Q.
How has your career led you to The Craftory?
A. ‘I’ve worked in brand management for many years across 36 categories, looking at pretty much everything in consumer goods – from laundry detergent to condoms. I’m now on the board of three multinational companies: AB InBev, the global leader in beer; Kraft Heinz, a very large food company; and Barry Callebaut, which sources and manufactures about a quarter of the world’s chocolate.’
Q.
What excites you about CPG?
A. ‘Consumers have relationships with CPG brands that go way beyond the functional need they have, like removing stains or getting rid of pain. You want to have respect for the brand and some sort of personal relationship with it that goes beyond the functional need. One benefit of the CPG industry is that it touches billions of lives every day. If you think about it, you’ve probably interacted with 10 or 15 consumer goods today alone. Food, drink, beauty, fragrance – you name it. So, if you change the standard even a little bit, and create a reason for the big guys to follow you, from an impact perspective, you literally have changed the world.’
Q.
You call The Craftory ‘cause capital’ – what does that mean?
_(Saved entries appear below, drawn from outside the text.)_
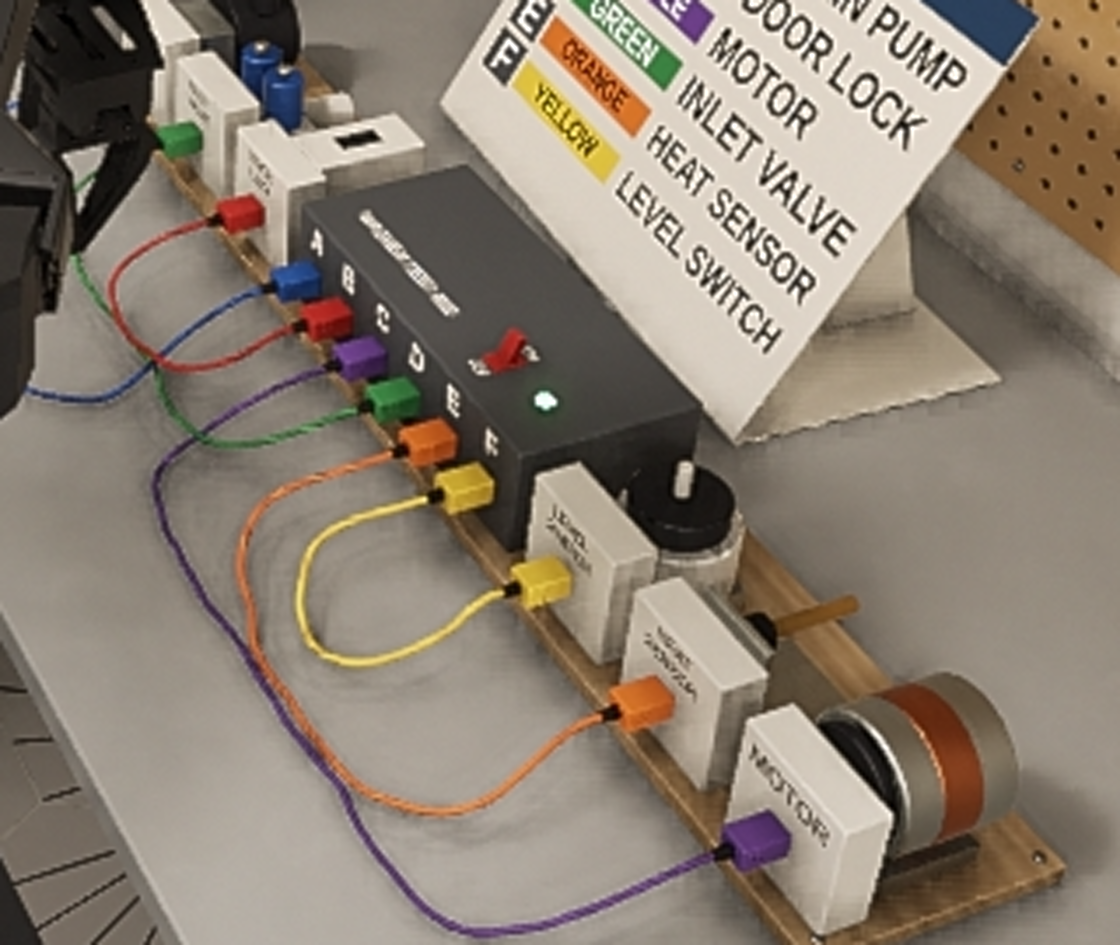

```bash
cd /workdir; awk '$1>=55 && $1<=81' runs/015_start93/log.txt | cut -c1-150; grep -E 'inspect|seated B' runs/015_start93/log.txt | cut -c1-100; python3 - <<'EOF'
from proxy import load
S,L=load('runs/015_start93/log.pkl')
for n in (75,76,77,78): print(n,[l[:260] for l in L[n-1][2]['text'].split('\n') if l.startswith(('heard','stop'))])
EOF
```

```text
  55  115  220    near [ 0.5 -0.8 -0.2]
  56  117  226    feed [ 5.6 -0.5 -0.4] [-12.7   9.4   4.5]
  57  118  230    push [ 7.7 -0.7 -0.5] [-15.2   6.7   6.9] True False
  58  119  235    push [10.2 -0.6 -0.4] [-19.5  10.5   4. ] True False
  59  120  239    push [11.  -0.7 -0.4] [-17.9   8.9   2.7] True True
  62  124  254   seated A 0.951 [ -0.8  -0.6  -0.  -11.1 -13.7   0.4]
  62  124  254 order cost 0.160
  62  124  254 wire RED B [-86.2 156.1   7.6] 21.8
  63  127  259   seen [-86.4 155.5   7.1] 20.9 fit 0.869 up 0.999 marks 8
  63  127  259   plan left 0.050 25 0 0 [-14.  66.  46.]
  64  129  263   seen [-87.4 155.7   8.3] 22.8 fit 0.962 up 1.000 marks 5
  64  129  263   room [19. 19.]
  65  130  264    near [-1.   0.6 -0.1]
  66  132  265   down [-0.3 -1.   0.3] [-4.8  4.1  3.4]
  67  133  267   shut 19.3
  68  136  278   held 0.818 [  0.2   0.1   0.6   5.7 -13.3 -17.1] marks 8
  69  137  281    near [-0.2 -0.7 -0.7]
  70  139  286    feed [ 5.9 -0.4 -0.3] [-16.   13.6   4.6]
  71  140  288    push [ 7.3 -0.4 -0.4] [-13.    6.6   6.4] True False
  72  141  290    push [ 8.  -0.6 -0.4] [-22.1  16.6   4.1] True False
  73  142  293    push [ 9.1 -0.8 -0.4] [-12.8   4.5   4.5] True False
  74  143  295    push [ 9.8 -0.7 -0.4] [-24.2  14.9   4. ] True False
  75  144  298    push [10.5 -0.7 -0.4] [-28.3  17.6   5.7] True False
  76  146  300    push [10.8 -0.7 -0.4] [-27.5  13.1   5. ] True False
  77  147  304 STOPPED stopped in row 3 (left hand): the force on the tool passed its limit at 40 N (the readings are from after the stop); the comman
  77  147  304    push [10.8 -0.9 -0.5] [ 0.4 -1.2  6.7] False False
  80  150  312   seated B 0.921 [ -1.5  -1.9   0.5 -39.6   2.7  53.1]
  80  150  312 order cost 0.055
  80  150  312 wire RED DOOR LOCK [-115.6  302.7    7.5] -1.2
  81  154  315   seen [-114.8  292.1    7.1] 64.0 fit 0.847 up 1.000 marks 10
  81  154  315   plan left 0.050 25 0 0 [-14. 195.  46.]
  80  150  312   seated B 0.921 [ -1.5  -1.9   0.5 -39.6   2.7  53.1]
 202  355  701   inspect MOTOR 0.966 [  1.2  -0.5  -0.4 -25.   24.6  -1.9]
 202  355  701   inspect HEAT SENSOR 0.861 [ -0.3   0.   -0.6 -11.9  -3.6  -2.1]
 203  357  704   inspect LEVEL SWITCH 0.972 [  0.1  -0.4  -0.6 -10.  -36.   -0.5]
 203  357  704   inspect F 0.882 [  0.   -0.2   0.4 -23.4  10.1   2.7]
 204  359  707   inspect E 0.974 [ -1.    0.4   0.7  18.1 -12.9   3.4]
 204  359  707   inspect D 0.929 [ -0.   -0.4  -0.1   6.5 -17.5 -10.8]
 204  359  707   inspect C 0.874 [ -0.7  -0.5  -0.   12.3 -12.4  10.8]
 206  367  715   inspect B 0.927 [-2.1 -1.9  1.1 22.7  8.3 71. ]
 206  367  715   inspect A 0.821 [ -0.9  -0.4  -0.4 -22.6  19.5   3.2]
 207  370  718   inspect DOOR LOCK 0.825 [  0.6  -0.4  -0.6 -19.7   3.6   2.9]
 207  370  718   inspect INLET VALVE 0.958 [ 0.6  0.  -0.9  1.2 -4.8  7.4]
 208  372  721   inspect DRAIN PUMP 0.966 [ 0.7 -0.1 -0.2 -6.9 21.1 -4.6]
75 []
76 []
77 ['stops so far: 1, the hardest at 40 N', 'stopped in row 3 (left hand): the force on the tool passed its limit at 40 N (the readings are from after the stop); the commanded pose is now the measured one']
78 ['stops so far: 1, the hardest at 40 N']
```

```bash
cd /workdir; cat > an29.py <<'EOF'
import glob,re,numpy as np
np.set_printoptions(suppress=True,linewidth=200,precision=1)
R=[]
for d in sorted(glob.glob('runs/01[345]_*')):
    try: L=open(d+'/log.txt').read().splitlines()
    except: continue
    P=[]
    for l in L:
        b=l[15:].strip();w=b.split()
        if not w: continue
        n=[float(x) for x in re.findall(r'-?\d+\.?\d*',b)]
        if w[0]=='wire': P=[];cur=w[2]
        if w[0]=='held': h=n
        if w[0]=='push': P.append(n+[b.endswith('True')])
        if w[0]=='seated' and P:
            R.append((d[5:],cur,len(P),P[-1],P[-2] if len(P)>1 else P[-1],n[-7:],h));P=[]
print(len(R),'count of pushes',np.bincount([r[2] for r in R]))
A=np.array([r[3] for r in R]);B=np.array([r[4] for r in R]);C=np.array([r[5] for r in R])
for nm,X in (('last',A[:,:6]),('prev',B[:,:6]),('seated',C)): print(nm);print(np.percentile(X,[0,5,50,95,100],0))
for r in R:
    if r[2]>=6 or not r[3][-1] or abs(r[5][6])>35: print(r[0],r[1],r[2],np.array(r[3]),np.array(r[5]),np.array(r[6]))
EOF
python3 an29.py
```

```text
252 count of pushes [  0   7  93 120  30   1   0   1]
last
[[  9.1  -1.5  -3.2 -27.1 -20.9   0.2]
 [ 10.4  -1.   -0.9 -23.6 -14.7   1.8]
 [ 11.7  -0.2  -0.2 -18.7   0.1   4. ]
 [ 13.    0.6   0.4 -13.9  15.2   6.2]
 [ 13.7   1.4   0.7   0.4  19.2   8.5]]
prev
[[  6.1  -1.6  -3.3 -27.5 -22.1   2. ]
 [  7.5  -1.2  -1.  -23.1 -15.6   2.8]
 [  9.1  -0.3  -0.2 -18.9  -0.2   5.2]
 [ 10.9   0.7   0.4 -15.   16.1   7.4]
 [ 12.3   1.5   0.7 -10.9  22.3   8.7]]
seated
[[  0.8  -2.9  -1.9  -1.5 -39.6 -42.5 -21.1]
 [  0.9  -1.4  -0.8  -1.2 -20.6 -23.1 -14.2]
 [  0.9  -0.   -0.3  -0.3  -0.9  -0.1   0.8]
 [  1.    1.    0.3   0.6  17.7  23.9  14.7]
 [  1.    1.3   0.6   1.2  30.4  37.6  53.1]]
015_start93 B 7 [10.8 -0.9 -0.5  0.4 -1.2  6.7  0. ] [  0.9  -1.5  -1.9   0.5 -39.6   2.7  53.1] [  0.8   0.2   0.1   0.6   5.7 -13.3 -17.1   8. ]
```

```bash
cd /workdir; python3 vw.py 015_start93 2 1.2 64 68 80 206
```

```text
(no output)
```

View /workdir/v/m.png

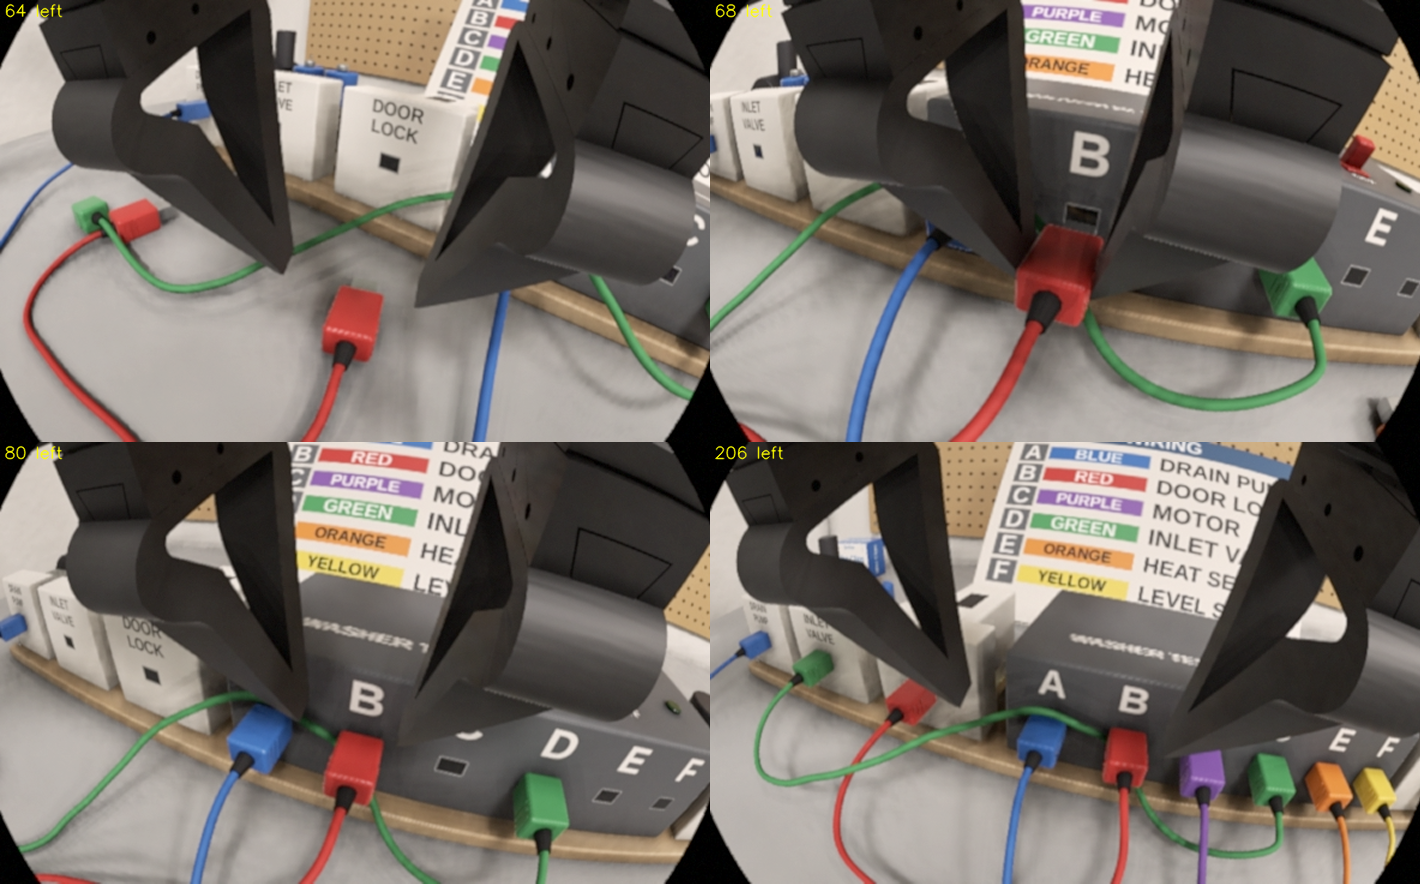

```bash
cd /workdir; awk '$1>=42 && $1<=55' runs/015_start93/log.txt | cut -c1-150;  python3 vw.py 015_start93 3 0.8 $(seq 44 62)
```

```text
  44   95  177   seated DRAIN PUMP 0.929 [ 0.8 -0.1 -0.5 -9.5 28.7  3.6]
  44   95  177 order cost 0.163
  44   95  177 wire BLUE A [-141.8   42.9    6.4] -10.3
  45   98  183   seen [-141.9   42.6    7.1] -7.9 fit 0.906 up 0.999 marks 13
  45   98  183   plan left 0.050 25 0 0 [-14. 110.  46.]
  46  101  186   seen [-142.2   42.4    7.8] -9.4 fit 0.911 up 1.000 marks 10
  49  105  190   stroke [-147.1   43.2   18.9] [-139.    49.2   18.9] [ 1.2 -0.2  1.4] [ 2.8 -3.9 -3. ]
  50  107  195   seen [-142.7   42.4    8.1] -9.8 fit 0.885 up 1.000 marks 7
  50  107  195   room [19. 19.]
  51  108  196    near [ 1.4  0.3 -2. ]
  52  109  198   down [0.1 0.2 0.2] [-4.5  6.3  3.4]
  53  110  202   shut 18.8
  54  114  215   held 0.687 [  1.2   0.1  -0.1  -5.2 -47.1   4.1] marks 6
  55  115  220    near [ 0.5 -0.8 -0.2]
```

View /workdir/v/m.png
A. ‘We screen first for cause, and we focus on five different causes: delivering good health, championing self-esteem, democratising access, a sustainable planet and, finally, progressing society. We’re looking for companies that want to play a role that is bigger than themselves by changing the standards of reference for their own category, so that the result will be a better world for consumers. That means doing things like demonstrating that you can do without single-use plastic. We were born to ensure that the companies that can do that have an operational partner that knows how to grow them big enough to change those standards, so that the rest of the industry then has to follow.’
Q.
What other criteria do you have?
A. ‘We look at brands that have about a $20m run rate [a financial projection of future performance] and above – we want to ensure that there is traction with consumers. We’re not seed capital. We don’t write small checks – we offer significant capital for growth. And we look for a team in place that can take the business forward. Next, we look at the potential scale of impact – so how big this can become. We never grow a brand outside of its purpose, but scale is important. Then, of course, we look at the opportunity for financial returns, measured by gross margin level.’
Q.
How do you find companies to invest in?
A. ‘We have a digital scouting tool that allows us to see which brands are growing. It was designed by incredibly smart and data-driven people. We have over 4,000 brands in our pipeline. The majority of them are much smaller than our target size, but we still monitor them and meet them. We look to establish relationships that can mature into an investment when the time is right. If you’re doing $2 to $5m [in sales], you might be a little too small still, but in the ballpark of $5 to $10m, we’d engage in a conversation.’
Q.
What goals do you have for the companies you invest in?
A. ‘We provide permanent capital because we don’t want to impose our time cycle onto the companies we invest in. Typical investment funds have seven to 10 years of life, which means that when it has to close, the fund will sell you whether you’re ready to be sold or not, or pivot you whether you’re ready to pivot or not. We would only sell a company when the founder wants to do it, not when the multinational wants to buy it. We focus on other liquidity events as well, like where a company grows to a point at which it produces dividends – we’re happy to keep a company for 100 years if it becomes a Red Bull.’
Q.
What are some well-known CPG brands that you admire?
A. ‘We love The Ordinary, which democratises access in the beauty category. We could have been part of the Beyond Meat or Impossible Foods journey because of the focus on non-animal protein, which fits our ‘sustainable planet’ focus. In the food category, KIND has a very strong ethos and good culture.’